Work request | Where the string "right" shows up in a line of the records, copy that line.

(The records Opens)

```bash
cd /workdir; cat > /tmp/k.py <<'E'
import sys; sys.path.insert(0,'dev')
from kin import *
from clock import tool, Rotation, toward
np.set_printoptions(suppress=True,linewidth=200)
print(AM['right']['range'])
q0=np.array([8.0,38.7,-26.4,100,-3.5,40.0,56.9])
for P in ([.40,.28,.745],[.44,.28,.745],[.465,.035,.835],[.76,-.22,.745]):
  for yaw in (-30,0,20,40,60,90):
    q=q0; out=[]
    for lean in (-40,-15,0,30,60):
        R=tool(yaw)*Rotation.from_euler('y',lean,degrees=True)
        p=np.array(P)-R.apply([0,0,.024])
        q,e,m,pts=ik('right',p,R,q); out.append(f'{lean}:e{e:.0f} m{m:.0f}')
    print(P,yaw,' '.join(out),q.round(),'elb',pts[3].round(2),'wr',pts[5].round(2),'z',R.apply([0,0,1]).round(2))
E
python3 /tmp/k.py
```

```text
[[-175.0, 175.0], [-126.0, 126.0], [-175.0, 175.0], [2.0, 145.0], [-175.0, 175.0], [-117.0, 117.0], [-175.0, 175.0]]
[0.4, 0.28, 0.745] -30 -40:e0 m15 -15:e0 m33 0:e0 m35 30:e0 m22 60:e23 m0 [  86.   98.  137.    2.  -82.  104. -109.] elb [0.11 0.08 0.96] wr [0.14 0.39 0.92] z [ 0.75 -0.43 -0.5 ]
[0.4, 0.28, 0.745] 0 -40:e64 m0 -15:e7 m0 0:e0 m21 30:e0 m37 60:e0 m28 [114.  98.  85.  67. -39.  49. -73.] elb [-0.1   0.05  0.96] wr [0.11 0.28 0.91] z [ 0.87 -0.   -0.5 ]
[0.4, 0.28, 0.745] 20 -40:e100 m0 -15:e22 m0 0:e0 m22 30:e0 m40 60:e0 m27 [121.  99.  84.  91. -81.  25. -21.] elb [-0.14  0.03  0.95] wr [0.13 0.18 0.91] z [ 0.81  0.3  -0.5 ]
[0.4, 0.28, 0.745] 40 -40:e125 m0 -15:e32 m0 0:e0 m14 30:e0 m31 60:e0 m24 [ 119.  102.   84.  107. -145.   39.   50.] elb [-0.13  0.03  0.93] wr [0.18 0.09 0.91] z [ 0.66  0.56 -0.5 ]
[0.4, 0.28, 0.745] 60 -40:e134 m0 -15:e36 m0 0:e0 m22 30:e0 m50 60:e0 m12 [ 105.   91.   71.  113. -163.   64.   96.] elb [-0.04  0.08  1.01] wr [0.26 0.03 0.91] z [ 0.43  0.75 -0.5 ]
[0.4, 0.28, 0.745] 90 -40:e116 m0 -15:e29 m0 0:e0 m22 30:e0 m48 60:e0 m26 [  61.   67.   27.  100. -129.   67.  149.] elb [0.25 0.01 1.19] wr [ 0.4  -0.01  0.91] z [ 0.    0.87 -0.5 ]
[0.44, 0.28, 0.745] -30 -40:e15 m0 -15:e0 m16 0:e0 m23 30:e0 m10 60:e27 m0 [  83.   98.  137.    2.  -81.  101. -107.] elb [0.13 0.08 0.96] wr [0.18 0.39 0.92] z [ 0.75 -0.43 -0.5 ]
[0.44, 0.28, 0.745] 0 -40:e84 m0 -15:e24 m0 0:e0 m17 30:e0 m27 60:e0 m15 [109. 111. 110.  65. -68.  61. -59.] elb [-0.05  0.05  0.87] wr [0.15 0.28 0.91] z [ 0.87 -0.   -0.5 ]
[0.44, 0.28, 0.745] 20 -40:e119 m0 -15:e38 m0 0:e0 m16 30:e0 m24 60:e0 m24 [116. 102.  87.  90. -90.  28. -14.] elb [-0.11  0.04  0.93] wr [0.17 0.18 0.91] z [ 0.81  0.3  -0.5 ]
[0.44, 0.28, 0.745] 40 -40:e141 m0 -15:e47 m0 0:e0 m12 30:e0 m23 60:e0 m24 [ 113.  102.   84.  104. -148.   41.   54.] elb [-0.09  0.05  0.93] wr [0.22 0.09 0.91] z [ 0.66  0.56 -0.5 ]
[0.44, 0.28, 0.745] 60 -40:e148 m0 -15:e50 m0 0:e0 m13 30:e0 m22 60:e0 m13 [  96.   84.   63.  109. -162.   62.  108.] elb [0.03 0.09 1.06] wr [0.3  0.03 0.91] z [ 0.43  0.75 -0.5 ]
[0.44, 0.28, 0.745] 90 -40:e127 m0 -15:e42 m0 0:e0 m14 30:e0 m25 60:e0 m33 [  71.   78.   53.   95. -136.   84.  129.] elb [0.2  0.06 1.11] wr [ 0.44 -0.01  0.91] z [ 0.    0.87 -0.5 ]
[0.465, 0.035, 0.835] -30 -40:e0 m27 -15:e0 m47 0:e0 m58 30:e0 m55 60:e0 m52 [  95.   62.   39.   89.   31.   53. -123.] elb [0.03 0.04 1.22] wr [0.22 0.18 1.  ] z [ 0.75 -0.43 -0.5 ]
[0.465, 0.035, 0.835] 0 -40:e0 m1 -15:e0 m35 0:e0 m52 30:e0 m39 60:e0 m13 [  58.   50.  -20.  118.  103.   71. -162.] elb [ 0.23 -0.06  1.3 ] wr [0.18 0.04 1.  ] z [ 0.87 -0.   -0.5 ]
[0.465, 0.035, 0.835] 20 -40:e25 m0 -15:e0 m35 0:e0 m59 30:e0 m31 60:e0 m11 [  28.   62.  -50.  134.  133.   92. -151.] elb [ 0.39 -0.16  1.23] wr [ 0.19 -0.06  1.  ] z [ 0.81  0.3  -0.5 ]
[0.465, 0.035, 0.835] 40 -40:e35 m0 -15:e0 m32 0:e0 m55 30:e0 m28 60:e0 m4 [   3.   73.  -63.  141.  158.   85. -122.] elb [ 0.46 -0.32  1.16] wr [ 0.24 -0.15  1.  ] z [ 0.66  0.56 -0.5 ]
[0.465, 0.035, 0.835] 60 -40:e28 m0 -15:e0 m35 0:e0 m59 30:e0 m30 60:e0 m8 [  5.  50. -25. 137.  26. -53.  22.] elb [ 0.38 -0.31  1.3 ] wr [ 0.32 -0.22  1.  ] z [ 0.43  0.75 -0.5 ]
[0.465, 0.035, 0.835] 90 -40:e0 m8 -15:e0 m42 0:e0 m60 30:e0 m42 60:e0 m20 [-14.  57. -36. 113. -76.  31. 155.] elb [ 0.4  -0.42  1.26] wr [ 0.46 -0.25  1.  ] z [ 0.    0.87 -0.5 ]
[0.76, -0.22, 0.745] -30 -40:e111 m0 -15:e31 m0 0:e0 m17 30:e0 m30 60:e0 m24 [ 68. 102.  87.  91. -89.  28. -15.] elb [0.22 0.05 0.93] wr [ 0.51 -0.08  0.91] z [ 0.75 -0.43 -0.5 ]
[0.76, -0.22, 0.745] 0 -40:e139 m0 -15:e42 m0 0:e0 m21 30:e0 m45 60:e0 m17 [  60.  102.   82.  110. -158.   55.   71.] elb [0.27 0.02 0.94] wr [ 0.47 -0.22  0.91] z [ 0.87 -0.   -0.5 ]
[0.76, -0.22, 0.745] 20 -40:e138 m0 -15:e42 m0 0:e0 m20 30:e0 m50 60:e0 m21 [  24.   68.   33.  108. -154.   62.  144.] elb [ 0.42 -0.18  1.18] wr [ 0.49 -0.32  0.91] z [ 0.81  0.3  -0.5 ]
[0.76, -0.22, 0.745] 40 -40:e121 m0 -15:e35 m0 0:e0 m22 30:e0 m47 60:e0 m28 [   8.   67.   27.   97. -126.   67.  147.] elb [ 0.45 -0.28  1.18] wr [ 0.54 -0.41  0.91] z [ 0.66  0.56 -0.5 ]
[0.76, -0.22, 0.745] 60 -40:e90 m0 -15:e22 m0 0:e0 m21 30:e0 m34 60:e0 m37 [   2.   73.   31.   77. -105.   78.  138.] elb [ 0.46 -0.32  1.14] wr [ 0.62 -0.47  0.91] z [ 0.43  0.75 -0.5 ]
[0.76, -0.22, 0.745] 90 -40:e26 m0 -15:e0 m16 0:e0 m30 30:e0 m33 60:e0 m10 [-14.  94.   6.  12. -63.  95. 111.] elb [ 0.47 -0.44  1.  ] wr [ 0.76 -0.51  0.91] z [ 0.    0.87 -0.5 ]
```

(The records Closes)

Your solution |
print(AM['right']['range'])
        q,e,m,pts=ik('right',p,R,q); out.append(f'{lean}:e{e:.0f} m{m:.0f}')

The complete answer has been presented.